Human beings love patterns. Whether it’s on an extensive or basic level, we always want structure and predictability to what is an unpredictable life. We follow a procedure to get us from A to Z, but that is no different to the lines of computer code which artificially intelligent robots have to follow. So, when Reform says 250,000 public sector jobs could be taken over by AI, you have to ask: is our love of structure and procedure – be it in the workplace or our social life – to blame?
In the report, the think tank says: “For many other roles, new technology will increase productivity. McKinsey estimates that 30 per cent of nurses’ activities could be automated, and a similar proportion for doctors in some specialities, enabling those skilled practitioners to focus on their non-automatable skills.”
The argument against this would be that people prefer to disclose information to another human rather than robots. The latter can only synthesise empathy and understanding.
It goes on to add: “Some technology will improve public-service delivery. Various companies aim to develop artificial intelligence that can diagnose conditions more accurately than humans. The UK should evaluate drones and facial-recognition technology as alternatives to current policing practice, while recognising concerns about the holding of people’s images.”

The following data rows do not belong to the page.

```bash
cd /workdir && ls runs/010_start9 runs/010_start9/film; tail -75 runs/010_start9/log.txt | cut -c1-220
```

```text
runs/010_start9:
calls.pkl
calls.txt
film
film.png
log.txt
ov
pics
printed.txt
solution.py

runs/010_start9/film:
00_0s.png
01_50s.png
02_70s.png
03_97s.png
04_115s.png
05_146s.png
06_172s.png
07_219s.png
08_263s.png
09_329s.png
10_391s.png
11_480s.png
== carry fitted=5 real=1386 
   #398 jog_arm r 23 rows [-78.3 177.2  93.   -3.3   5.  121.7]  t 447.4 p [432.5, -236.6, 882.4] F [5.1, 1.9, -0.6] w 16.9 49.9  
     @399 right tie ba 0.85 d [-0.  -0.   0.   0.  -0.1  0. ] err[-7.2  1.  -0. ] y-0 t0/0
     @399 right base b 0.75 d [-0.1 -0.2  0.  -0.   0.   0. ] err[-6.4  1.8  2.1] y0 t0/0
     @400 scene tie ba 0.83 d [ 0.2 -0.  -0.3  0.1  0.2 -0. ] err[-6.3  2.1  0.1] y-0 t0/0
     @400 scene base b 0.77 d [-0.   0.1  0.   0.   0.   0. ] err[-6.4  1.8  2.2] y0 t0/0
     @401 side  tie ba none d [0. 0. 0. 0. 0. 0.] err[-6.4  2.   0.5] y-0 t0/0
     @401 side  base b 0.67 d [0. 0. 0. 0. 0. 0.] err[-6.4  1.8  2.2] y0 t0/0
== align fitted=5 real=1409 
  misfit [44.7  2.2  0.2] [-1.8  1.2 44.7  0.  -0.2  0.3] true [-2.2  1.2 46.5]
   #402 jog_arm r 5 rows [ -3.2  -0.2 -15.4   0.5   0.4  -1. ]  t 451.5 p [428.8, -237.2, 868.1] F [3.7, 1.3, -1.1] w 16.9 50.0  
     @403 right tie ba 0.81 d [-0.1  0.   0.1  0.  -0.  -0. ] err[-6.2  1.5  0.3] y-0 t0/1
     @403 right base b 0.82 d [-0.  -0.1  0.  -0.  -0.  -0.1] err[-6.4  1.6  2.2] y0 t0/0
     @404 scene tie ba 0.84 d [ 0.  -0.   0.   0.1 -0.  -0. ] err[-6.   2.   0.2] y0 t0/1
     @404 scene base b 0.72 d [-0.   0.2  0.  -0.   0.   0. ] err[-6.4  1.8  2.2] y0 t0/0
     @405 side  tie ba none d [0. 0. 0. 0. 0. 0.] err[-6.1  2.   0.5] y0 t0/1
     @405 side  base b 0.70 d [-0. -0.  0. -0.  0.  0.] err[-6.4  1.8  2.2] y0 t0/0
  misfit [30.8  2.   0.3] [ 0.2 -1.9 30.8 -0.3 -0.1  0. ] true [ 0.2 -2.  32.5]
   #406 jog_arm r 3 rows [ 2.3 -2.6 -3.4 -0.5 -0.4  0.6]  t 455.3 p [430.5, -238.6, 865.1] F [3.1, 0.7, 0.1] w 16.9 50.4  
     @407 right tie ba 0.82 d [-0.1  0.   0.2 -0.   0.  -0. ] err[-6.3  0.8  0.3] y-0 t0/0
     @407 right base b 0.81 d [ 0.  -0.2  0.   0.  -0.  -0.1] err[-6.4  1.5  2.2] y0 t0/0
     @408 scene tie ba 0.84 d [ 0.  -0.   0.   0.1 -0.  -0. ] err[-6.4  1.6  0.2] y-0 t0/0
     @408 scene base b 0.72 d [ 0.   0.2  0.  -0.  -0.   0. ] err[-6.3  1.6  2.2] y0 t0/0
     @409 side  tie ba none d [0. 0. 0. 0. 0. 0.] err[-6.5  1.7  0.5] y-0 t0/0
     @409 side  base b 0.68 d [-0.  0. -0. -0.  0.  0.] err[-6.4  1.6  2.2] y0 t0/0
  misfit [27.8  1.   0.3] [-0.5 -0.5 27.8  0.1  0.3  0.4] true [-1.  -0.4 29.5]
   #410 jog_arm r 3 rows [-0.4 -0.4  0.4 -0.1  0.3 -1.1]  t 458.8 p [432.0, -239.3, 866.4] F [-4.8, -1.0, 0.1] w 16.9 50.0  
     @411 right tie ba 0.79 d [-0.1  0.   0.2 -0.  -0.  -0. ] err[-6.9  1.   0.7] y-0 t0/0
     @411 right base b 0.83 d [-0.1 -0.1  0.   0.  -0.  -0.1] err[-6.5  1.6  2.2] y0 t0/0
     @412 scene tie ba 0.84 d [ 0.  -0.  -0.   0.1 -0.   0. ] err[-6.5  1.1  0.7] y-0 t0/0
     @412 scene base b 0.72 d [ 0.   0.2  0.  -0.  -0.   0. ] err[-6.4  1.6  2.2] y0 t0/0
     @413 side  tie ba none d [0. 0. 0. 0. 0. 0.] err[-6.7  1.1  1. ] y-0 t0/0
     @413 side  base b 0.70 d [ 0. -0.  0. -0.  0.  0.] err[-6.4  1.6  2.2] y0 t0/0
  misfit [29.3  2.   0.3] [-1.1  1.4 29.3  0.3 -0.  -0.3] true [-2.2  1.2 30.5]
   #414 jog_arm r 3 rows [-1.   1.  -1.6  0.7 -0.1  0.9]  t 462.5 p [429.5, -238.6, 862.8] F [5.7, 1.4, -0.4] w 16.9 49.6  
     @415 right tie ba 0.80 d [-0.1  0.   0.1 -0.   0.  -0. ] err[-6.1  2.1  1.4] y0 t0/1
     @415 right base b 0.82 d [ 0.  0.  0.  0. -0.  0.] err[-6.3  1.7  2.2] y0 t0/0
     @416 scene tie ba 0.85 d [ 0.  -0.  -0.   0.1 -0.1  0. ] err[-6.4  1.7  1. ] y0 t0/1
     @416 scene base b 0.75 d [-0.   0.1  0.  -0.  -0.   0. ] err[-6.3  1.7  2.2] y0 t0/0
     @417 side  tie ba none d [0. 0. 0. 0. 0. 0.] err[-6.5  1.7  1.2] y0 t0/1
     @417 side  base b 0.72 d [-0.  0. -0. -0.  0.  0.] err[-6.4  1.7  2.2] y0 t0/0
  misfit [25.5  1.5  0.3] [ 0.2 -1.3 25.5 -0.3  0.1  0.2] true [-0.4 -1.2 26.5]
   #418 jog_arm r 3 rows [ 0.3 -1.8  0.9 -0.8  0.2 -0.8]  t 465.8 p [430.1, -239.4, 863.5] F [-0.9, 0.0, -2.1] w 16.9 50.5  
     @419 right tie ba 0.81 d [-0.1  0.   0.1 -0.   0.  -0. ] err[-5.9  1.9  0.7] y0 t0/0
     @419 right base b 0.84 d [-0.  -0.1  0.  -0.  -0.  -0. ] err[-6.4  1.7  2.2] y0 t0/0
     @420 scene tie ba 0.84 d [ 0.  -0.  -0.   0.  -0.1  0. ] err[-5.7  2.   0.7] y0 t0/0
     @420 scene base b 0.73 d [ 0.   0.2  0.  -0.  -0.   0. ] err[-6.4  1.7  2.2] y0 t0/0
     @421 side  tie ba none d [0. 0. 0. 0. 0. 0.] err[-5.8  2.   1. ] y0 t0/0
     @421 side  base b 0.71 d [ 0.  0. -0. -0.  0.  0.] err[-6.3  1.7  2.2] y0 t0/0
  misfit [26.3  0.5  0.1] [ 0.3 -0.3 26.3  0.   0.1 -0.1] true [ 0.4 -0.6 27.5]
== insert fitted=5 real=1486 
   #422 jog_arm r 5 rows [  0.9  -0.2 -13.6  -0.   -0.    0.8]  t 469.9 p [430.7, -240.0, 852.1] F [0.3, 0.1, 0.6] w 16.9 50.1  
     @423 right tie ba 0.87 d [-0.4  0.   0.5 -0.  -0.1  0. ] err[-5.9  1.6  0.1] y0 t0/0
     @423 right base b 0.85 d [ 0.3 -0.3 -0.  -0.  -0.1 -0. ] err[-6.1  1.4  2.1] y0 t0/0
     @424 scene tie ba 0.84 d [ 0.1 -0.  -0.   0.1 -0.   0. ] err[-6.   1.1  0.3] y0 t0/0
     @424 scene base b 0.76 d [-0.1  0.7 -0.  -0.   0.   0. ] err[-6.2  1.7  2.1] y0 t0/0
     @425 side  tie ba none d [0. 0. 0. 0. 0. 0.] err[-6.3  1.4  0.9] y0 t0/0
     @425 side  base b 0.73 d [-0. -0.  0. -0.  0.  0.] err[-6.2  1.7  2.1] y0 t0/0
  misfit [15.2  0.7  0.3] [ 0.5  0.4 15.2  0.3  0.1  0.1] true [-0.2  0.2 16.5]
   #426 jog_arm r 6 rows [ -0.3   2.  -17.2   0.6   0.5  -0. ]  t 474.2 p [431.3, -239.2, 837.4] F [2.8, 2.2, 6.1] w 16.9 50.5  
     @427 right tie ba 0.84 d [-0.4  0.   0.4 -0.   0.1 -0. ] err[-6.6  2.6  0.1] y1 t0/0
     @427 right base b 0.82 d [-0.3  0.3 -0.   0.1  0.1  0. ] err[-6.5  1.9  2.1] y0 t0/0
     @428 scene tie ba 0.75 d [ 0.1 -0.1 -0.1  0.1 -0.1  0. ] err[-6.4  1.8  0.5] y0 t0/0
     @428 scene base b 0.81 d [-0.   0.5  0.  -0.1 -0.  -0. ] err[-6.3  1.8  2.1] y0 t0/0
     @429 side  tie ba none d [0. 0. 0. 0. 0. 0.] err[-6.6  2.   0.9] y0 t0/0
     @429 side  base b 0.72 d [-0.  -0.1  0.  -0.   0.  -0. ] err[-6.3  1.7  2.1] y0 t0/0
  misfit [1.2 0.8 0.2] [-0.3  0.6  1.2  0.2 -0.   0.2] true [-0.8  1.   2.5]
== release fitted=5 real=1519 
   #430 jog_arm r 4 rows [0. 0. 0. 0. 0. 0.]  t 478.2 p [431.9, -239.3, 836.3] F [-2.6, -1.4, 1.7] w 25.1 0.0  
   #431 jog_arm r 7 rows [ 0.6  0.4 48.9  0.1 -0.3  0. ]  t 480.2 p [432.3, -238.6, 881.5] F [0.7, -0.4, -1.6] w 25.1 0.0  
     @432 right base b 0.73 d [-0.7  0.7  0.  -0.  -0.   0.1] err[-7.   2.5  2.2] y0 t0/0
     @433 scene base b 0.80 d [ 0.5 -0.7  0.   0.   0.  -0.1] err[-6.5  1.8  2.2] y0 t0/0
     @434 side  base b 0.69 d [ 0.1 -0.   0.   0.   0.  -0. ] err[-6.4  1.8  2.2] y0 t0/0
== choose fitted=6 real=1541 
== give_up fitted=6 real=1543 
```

It’s wise for the report to take into account that robots storing personal data in computer code isn’t entirely safe. Aside from the rapport argument mentioned above, we can trust a human doctor to keep information and documents safe. Granted, some medical data may still be stored on a database which could be hacked (if the individual manages to break past the firewalls, encryption and any other protection in their way). One can only hypothesise, of course, but I consider it likely that AI in the medical profession could lead to an increase in loss.
In the last part of the segment of the report, it says: “Even the most complex roles stand to be automated. Twenty per cent of public-sector workers hold strategic, ‘cognitive’ roles. They will use data analytics to identify patterns – improving decision-making and allocating workers most efficiently.
“The NHS, for example, can focus on the highest-risk patients, reducing unnecessary hospital admissions. UK police and other emergency services are already using data to predict areas of greatest risk from burglary and fire.”
This is where the problem lies. How do we comprehend aspects of our lives? Data. Yet, when the calculations go beyond what the human mind is capable of, we use a calculator – a weird offspring of AI, as it were. Humanity compartmentalising aspects of our day-to-day lives offers both advantages and disadvantages: it provides us with understanding, but the only problem is that nowadays, the computer is doing the interpretation for us.